Yet, outside of coarse distributional metrics, little information exists
regarding the ecology of species along range peripheries. Here, we use
camera traps and spatially-explicit capture-recapture (secr) modeling to
examine how climatic gradients influence current and future patterns of
density, abundance, and density overlap between two congeneric felids -
cold-adapted Canada lynx (Lynx canadensis) and warm-adapted bobcats (Lynx
rufus) - at a range margin in Washington, United States. Temperature drove
density patterns along the range margin, with lynx densities declining and
bobcat densities increasing as a function of temperature.
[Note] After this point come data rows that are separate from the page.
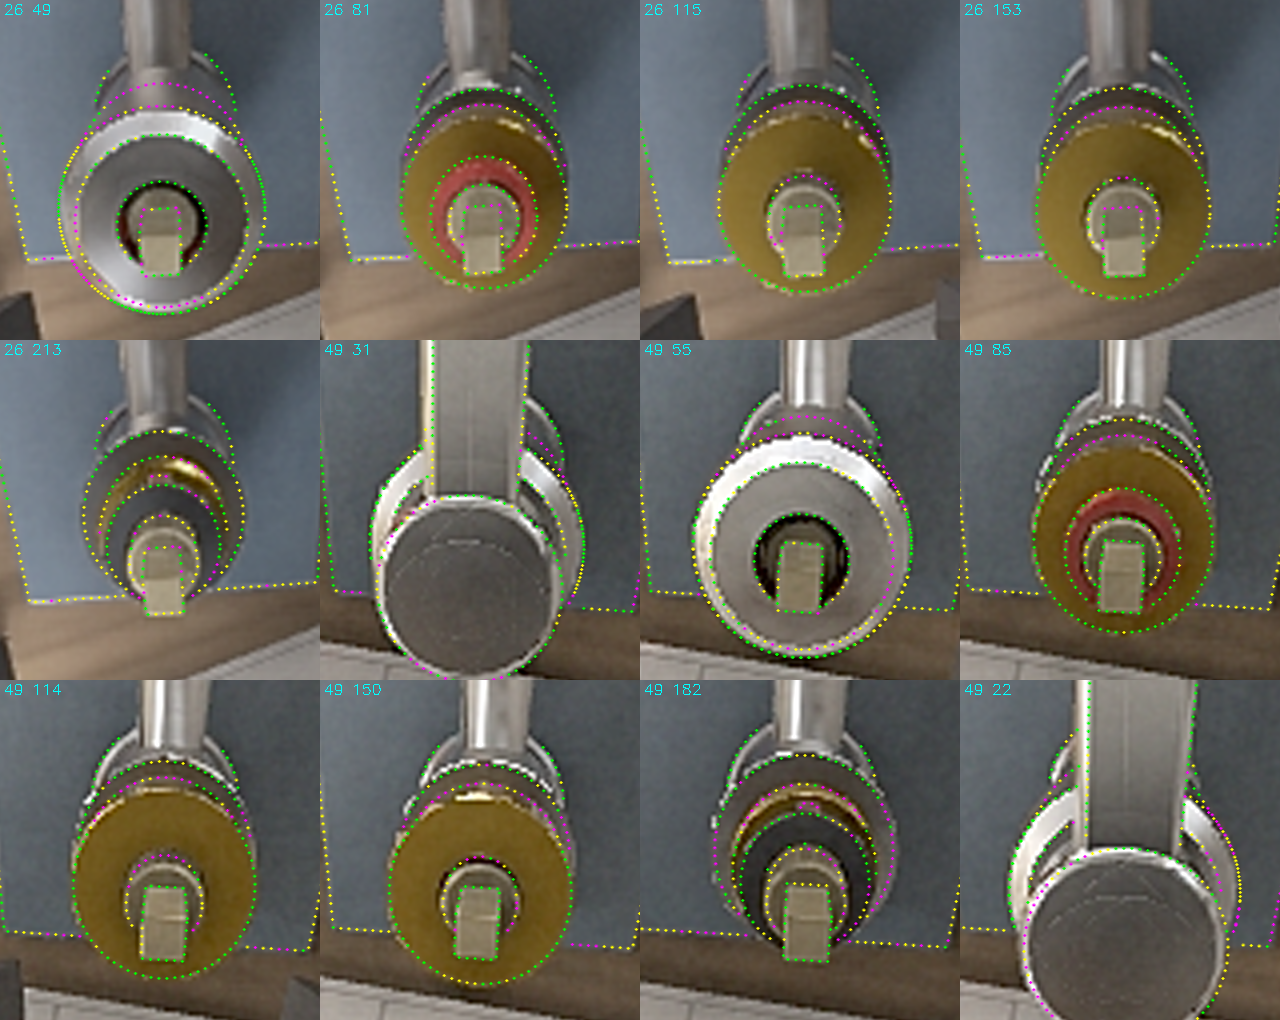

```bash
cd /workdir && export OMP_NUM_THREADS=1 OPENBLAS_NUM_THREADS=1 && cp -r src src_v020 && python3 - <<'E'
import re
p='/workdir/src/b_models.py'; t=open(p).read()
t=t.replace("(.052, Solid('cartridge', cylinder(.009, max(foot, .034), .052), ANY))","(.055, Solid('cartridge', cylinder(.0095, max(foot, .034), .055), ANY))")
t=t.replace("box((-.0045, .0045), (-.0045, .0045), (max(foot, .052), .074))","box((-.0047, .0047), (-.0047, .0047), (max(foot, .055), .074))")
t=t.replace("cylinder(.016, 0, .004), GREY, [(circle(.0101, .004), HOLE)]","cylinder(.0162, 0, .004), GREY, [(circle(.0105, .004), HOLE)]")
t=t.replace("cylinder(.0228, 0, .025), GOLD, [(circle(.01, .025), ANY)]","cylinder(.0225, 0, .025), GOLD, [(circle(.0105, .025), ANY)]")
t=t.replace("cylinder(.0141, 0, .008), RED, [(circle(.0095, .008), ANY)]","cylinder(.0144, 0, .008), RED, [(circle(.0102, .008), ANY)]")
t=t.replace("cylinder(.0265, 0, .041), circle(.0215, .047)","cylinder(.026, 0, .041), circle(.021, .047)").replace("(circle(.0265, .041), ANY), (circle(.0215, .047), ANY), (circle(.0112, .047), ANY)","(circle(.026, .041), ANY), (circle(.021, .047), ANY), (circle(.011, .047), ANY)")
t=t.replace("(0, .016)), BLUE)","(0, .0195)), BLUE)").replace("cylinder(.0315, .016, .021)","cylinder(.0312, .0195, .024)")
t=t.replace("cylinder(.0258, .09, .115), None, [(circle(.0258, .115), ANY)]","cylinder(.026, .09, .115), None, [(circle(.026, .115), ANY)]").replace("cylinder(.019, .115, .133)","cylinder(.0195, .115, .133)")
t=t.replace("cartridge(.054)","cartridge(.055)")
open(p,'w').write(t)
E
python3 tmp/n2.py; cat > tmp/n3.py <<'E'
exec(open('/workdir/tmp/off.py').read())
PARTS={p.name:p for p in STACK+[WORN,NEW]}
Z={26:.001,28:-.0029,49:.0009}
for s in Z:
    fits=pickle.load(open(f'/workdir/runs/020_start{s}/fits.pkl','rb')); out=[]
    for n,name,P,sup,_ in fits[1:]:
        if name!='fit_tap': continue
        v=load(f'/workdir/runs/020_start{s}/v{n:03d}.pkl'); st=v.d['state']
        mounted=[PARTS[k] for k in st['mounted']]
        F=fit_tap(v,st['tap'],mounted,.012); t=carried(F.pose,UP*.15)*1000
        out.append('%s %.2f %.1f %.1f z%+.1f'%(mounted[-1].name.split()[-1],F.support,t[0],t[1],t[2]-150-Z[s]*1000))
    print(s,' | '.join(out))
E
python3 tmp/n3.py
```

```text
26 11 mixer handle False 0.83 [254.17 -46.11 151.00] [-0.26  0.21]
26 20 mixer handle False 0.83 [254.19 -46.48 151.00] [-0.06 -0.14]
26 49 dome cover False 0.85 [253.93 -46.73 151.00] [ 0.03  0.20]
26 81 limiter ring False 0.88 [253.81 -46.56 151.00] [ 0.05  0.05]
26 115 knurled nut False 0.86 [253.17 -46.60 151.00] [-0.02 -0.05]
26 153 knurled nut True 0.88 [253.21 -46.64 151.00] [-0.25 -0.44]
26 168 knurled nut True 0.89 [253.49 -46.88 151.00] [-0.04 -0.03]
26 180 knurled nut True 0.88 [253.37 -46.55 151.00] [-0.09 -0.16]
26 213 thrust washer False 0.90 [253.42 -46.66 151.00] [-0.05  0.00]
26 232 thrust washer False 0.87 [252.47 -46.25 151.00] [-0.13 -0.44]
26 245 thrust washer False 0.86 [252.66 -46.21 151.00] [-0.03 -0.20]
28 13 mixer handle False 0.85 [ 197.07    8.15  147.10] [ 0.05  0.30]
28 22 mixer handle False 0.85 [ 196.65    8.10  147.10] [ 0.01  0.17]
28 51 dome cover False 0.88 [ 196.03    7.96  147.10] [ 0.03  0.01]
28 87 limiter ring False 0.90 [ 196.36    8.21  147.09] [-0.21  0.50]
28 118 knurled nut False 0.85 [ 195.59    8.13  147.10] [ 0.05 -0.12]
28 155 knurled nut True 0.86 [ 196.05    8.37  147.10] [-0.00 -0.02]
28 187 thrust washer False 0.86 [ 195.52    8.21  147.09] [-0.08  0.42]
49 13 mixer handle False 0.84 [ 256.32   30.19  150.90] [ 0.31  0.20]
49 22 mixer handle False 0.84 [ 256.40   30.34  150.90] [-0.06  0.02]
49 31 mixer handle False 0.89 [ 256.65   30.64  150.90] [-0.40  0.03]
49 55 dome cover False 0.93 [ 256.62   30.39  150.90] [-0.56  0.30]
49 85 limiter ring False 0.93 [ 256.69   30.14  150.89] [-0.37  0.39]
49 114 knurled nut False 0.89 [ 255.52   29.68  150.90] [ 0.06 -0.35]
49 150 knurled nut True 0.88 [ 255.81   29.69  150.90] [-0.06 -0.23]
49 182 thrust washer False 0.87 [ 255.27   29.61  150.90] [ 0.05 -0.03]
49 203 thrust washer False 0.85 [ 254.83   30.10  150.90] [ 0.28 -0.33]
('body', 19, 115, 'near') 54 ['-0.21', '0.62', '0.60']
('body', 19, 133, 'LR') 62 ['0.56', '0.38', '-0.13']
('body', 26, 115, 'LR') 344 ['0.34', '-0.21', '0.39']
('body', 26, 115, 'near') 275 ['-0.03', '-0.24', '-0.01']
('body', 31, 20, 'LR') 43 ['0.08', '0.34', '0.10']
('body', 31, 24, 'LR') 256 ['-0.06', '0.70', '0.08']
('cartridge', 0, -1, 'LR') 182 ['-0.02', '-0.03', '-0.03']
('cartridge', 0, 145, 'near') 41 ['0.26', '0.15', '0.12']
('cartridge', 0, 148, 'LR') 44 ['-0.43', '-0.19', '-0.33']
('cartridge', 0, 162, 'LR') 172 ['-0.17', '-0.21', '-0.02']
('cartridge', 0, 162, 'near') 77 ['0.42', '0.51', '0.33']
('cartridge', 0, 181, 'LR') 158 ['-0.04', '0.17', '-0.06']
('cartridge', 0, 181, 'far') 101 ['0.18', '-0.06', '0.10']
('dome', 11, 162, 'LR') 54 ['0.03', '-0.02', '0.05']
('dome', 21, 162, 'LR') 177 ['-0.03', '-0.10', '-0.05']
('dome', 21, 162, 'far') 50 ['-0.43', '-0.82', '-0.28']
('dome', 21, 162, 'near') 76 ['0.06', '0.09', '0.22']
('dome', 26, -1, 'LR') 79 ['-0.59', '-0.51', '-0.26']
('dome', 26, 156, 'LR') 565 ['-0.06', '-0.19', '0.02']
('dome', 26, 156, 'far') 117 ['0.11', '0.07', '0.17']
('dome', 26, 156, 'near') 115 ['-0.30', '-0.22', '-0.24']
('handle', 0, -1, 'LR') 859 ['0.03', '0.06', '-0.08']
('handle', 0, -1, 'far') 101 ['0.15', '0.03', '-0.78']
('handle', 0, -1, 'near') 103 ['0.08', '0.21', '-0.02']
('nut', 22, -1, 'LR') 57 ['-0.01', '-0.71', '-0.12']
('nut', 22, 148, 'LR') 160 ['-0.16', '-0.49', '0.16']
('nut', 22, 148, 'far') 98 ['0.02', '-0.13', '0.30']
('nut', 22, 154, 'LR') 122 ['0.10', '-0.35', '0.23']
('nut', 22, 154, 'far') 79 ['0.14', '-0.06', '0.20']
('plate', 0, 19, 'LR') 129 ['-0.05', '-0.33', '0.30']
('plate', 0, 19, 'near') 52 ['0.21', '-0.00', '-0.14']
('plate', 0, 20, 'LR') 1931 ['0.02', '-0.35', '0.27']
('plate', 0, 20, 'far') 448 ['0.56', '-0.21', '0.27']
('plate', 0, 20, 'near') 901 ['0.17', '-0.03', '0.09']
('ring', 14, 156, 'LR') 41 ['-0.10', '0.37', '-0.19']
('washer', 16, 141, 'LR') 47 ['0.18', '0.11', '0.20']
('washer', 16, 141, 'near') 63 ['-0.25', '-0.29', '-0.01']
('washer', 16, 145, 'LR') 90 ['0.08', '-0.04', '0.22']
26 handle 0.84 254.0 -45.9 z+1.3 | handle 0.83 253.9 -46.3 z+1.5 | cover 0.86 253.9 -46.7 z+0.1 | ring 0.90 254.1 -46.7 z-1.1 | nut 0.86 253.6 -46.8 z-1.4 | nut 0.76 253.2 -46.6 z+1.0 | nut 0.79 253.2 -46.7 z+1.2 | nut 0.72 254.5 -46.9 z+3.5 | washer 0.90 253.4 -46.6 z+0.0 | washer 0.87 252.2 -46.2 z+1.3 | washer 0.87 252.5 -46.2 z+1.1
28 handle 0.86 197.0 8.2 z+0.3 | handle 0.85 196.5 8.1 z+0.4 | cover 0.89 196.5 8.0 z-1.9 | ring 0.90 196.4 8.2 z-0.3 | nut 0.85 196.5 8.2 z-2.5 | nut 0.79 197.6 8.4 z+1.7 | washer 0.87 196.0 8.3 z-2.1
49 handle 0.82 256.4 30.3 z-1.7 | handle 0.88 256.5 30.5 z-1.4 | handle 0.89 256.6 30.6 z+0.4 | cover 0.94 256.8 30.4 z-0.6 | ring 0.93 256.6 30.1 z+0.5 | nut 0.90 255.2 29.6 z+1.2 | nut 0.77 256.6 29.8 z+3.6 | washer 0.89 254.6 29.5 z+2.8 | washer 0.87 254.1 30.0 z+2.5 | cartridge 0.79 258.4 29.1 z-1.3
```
Future
abundances, obtained via projection of current-day models onto future
climate scenarios, declined for lynx but were stable for bobcats, with
both species experiencing upward elevational shifts. Areas of the
landscape with high-lynx and low-bobcat densities declined in the future,
but areas with low-lynx and high-bobcat densities increased, with only
limited high-elevation refugia for lynx from expanding bobcat populations.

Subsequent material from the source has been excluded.